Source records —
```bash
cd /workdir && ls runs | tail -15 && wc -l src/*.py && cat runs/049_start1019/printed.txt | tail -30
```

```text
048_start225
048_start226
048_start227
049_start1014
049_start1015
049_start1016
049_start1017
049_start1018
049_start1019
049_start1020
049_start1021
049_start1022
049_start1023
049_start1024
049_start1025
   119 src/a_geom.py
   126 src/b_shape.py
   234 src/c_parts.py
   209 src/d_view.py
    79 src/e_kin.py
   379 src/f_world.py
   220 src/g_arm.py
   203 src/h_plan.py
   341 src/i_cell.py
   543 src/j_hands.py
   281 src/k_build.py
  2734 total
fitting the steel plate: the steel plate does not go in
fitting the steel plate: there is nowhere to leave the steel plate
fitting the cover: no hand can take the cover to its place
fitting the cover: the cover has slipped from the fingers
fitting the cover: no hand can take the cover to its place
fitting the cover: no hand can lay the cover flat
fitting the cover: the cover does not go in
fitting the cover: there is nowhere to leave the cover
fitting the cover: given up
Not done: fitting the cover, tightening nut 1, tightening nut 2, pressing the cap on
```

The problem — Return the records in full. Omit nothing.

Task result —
```bash
cd /workdir && ls runs | tail -15 && wc -l src/*.py && cat runs/049_start1019/printed.txt | tail -30
```

```text
048_start225
048_start226
048_start227
049_start1014
049_start1015
049_start1016
049_start1017
049_start1018
049_start1019
049_start1020
049_start1021
049_start1022
049_start1023
049_start1024
049_start1025
   119 src/a_geom.py
   126 src/b_shape.py
   234 src/c_parts.py
   209 src/d_view.py
    79 src/e_kin.py
   379 src/f_world.py
   220 src/g_arm.py
   203 src/h_plan.py
   341 src/i_cell.py
   543 src/j_hands.py
   281 src/k_build.py
  2734 total
fitting the steel plate: the steel plate does not go in
fitting the steel plate: there is nowhere to leave the steel plate
fitting the cover: no hand can take the cover to its place
fitting the cover: the cover has slipped from the fingers
fitting the cover: no hand can take the cover to its place
fitting the cover: no hand can lay the cover flat
fitting the cover: the cover does not go in
fitting the cover: there is nowhere to leave the cover
fitting the cover: given up
Not done: fitting the cover, tightening nut 1, tightening nut 2, pressing the cap on
```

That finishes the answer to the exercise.